Bubbling fluidized bed gasification of short rotation Eucalyptus

Abstract

The improvement of syngas production and reduction of tar contaminants from biomass gasification was achieved by altering feedstock age and the presence/absence of bark in combination with adjusting the amount of bed material within the bubbling fluidized bed reactor. Eucalyptus benthamii is a promising biomass source for the gasification process, and can be grown as a short rotation bioenergy crop allowing for selective growth cycles. Three E. benthamii samples harvested at two years with bark (2EWB), two years without bark (2EWoB), and seven years without bark (7EWoB) were used for this work. Upon gasification, the highest CH4 gas concentration was obtained from 7EWoB sample, which led to the highest syngas heating value of 3.8 MJ m−3. Alternatively, the highest H2 gas yield was obtained from 2EWB sample.
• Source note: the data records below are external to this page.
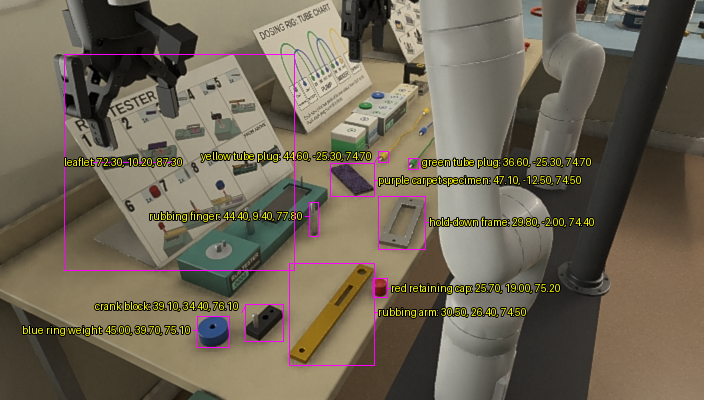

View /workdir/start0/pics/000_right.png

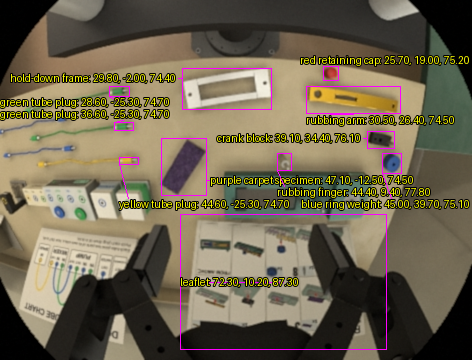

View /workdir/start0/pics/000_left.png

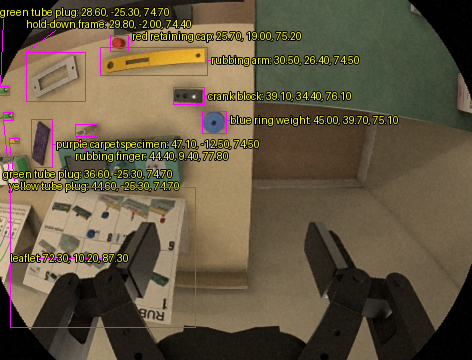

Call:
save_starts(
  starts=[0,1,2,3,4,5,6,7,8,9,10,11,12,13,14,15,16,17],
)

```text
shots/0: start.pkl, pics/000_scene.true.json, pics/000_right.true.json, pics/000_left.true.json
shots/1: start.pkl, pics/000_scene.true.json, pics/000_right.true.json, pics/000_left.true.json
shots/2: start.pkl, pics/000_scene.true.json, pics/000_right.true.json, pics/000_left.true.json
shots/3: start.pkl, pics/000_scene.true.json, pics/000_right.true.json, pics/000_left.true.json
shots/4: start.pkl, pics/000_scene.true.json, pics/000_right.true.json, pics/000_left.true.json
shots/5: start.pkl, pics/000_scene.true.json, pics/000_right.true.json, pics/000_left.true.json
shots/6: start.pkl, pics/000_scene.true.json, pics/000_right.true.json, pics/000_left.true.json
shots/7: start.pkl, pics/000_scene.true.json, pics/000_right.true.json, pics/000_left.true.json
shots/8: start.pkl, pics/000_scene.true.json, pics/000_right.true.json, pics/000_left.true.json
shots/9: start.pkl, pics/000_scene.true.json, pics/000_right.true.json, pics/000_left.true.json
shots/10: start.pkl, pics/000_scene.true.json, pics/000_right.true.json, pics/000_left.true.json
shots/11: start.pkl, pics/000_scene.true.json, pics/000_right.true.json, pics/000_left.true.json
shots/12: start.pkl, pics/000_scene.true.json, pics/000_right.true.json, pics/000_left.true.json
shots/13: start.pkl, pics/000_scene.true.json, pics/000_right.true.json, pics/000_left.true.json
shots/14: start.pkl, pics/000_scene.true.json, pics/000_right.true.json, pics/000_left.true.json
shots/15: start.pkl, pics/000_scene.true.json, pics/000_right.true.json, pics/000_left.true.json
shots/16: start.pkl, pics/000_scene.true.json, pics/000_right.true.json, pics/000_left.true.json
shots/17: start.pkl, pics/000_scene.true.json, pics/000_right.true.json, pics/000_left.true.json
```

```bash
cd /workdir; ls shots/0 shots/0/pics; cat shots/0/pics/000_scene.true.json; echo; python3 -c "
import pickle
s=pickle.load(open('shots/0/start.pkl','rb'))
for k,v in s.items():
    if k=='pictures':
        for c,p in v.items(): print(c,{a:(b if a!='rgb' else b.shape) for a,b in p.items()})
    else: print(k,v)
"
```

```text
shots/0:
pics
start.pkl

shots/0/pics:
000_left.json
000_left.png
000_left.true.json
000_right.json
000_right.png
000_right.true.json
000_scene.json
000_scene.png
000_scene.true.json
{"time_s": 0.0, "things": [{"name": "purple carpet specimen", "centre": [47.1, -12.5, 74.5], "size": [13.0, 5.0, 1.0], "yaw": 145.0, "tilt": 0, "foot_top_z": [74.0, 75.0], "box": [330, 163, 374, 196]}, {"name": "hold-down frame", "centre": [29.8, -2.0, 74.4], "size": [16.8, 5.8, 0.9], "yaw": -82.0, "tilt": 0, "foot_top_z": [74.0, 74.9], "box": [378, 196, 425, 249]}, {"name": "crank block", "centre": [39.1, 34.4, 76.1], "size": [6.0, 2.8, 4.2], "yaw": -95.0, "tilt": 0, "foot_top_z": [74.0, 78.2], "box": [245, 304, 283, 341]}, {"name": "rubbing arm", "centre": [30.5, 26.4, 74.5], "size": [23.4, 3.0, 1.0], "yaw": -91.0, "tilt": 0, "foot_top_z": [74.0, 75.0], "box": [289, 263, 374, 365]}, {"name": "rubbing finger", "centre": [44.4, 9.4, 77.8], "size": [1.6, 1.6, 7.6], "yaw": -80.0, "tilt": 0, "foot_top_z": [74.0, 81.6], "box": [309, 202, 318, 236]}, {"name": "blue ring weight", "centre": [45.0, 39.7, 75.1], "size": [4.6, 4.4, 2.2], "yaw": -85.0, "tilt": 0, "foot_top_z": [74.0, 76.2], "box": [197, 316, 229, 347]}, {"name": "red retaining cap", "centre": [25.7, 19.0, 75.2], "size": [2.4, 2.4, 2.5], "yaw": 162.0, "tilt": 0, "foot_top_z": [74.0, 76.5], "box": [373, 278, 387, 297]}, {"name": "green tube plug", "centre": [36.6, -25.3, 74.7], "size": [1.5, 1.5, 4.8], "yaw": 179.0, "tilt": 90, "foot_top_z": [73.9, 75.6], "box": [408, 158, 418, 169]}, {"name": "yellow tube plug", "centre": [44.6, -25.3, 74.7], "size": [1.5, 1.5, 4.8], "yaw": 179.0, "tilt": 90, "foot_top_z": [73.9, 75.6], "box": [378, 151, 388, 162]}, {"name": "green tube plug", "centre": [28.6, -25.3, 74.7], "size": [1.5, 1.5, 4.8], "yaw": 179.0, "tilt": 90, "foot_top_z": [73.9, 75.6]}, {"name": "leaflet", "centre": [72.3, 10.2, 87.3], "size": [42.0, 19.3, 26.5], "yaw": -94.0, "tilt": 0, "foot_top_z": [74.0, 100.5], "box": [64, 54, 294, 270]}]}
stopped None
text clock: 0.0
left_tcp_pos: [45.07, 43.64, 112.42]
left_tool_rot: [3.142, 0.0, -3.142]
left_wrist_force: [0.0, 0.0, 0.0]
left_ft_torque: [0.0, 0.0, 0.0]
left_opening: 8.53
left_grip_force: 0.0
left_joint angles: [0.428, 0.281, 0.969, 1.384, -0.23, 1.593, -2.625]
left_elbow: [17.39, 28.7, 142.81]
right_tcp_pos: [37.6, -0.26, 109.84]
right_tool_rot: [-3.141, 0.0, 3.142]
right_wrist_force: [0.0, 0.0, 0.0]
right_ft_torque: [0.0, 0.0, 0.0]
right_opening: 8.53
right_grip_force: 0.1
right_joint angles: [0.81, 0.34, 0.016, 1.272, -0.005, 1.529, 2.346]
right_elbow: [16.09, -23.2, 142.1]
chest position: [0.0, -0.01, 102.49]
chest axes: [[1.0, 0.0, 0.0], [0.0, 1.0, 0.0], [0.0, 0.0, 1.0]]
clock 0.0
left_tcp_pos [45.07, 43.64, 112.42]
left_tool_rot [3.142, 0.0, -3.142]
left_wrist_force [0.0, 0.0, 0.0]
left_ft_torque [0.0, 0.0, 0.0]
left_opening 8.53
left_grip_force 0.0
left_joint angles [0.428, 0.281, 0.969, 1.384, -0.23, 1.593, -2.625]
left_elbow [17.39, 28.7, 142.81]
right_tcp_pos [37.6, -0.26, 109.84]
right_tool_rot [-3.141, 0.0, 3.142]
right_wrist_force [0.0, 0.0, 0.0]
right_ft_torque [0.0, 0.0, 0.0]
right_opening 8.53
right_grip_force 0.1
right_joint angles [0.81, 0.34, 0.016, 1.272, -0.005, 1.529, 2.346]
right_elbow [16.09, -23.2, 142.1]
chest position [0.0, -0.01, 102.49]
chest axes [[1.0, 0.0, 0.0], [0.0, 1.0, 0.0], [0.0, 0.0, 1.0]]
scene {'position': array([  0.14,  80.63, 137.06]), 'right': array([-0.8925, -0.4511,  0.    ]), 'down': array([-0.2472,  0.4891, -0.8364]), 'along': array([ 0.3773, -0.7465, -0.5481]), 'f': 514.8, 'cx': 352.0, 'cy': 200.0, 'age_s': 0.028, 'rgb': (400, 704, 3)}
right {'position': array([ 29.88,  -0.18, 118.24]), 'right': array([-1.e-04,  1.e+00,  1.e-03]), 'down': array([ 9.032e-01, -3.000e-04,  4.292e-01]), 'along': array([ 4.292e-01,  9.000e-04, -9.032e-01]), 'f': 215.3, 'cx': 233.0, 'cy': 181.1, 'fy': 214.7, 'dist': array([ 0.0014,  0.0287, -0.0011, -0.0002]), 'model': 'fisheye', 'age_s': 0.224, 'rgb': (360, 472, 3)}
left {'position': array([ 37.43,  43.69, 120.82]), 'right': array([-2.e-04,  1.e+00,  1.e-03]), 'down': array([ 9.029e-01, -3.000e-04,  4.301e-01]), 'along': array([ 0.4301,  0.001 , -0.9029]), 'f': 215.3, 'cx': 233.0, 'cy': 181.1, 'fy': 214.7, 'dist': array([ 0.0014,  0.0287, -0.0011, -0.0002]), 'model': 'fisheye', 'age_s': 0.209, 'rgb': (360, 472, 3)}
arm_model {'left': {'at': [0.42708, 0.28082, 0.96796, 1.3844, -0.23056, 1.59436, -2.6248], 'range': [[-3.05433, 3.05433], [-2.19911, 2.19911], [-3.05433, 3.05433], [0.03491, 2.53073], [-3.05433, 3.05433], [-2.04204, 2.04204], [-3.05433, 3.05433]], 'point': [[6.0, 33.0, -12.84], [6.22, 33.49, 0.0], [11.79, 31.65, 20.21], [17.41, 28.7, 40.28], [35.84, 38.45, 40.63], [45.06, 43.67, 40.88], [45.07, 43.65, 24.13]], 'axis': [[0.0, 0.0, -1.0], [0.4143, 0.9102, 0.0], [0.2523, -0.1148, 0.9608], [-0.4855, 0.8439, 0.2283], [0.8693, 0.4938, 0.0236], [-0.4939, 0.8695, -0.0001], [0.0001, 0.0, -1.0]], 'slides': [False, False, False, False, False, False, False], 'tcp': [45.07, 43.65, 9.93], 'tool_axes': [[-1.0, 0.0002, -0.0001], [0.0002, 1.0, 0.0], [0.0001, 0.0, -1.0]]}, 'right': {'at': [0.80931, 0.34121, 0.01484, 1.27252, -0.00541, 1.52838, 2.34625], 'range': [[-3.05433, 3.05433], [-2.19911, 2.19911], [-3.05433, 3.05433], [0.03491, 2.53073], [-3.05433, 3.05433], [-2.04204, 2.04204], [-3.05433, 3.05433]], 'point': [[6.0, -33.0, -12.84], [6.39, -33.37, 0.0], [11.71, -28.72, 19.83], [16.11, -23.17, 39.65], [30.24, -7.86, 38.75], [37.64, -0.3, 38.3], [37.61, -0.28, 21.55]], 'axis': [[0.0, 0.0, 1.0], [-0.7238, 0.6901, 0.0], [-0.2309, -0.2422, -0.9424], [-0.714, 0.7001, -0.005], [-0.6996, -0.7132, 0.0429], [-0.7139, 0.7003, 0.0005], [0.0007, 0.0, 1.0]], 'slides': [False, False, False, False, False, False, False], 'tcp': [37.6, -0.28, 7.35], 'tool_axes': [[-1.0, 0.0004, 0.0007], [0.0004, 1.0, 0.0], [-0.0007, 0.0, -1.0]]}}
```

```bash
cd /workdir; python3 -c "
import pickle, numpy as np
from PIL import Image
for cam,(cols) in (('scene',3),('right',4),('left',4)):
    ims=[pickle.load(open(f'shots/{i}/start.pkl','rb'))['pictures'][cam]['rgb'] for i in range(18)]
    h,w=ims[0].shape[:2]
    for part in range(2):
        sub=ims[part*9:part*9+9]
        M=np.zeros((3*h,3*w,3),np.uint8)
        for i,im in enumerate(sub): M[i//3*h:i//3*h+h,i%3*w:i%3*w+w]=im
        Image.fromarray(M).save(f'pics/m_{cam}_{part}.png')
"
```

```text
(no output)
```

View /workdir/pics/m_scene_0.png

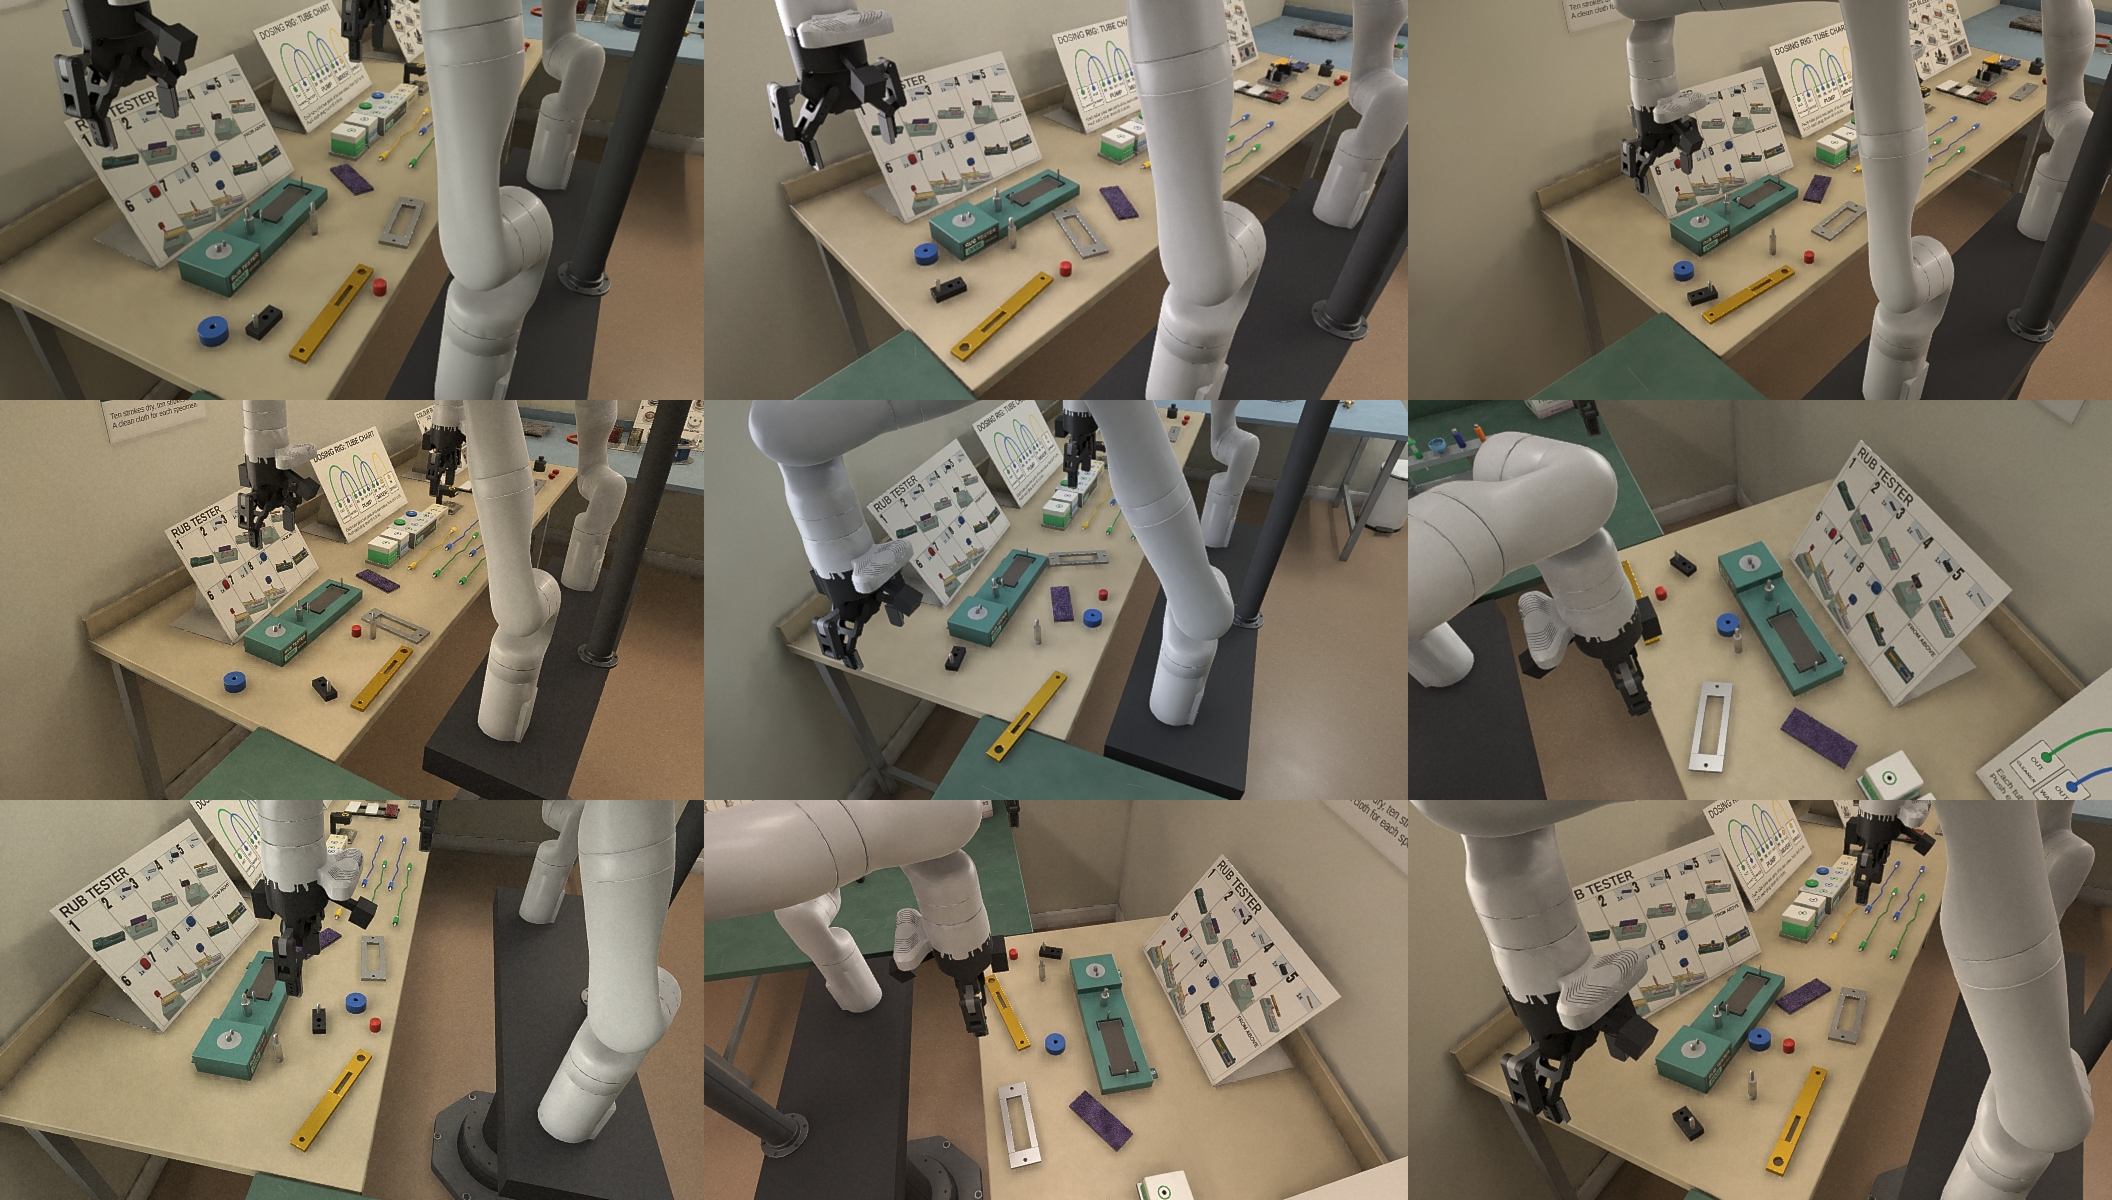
The presence of bark also significantly affected CO and CH4 gas yields. Major tar compounds in the syngas were benzene, naphthalene, toluene and indene. Almost twice the amount of naphthalene and indene was obtained with older samples (7EWoB) compared to young samples (2EWoB and 2EWB). It was established that the presence of bark (2EWB) led to higher char yields and lower gas yields, which ultimately led to a lower syngas heating value (3.08 MJ m−3). Utilizing different amounts of non-catalytic silicon sand as bed material during gasification of 2EWB allowed for improved syngas heating value by producing more CH4. Higher amounts of bed material also lead to a higher conversion of char and improved syngas yields; however, tar yields also increased.